Joanne: If you imagine the most luxurious spa you've ever seen, that's the Farm. It’s got everything. It’s got gourmet meals and private massages, private yoga instruction. It’s all for free for the women who are staying there. In fact, they can get paid big money for spending their nine months there. The only catch is that they can't leave the grounds. Every move is monitored. They're totally cut off from their daily lives because off all these women are surrogates. By contract, they’ve agreed to prioritize the life that's growing inside of them over everything in their own lives. They carry the babies of the richest people in the world.
Richard: Rouge is about the women who created the cosmetic industry, the first multibillion-dollar category founded primarily by women. I have to tell you that I was surprised that there wasn’t really a major novel about the book before. Being an ad man and having run everything from Avon to Revlon, as accounts, and having worked with many, many, many well-known female entrepreneurs, I thought this was the book that I needed to write. It’s really an homage to all the amazing female entrepreneurs who founded this incredible category.
Mary Laura: I Miss You When I Blink is a memoir told in essays. You could pick it up and put it down at any point, and any single essay would make sense on its own. They're arranged in such a way that if you read it from start to finish in order, there's a narrative arch to how these stories stack up. You see it in beginning, how I became a baby perfectionistic as a child and then quickly how I took those tendencies into adulthood and tried to apply them to real life, as if there's any such thing as getting a right answer to anything in adulthood. You see me trying again and again to get things right, to be the best student, the best worker, the best friend, the best artist, the best parent, everything.

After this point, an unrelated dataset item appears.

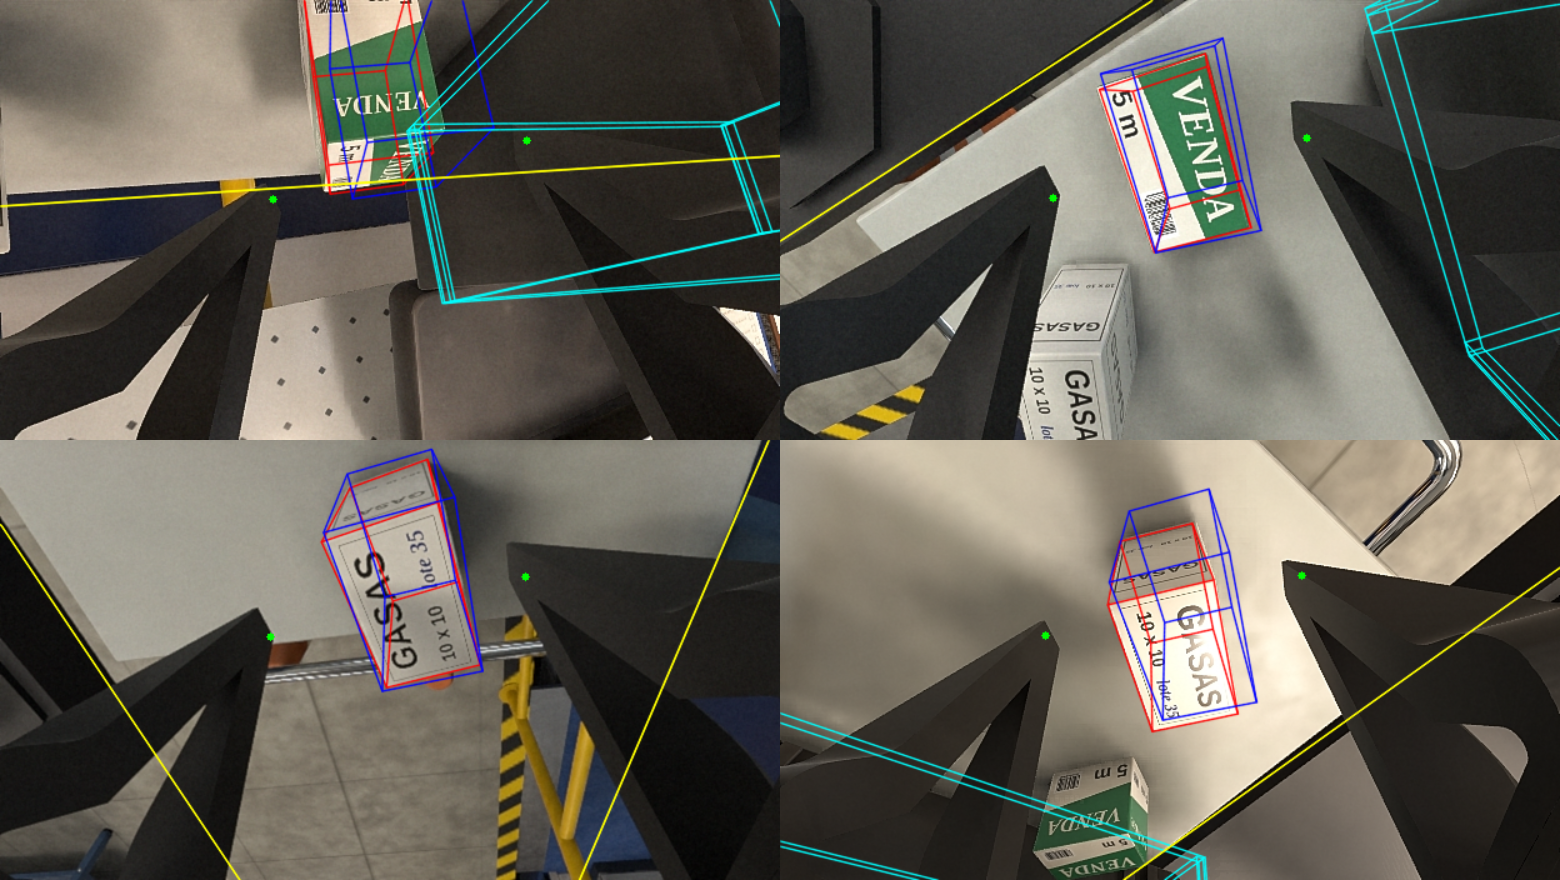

William: A decade prior, I had pretended to be somebody I was not to my wife, to my daughters, and to myself. I was a gay man in a straight marriage. That experience caused me to take a look at what we do when we put on these false identities and become someone we’re not. It forced me to take a look not just at my actions, but how my actions affected everybody else. It’s a book about what we do with all of that pain and lost hope when our supposed truths are unmasked for lies.
Lori: I wasn’t originally supposed to be writing this book. I was supposed to be writing a book about happiness. Ironically, the happiness book was making me miserable and depressed. Eventually, I cancelled that book contract. I didn't think I would write another book. I had no idea what I would write. Then one day I started writing about what was going on in my own therapy and what was going on with me as a clinician. I decided to bring people behind the scenes into the therapy room. That is what became Maybe You Should Talk to Someone. We follow the stories of four very different patients as they're going through various struggles in their lives. Then I'm going through an upheaval in my own life. I become the fifth patient. We see me go through my own therapy.
Christina: If I were to go back and talk to myself in my twenties, I would tell her to just do exactly what she's doing. Use your twenties to learn. Have your eyes and ears open. Absorb as much as you can. Then for me, my thirties were about starting my family. That was a whole journey in and of itself and self-discovery and awareness. Now my forties have become this renaissance in my career.
Laurie: Class Mom is about the mother who volunteers in the classroom to help out everybody. My character, Jen Dixon, was a mom very early in her life. She had a crazy ride through Europe following the band INXS. She had two kids by two different band members. Then she finally came back to the United States. She raised her kids. Then she met the man of her dreams and she had another kid. She has girls in college and one starting kindergarten, which is a unique and interesting place to be. She gets roped into being class mom.
Marcy: Very Nice is literary soap opera. I wanted to write about a student-teacher affair. I've always been so interested in it. It was material that other people wrote about and I was jealous about. I was like, maybe I could write it anyway even though I haven't had this experience. That's what one of the pleasures of fiction is. You can make things up.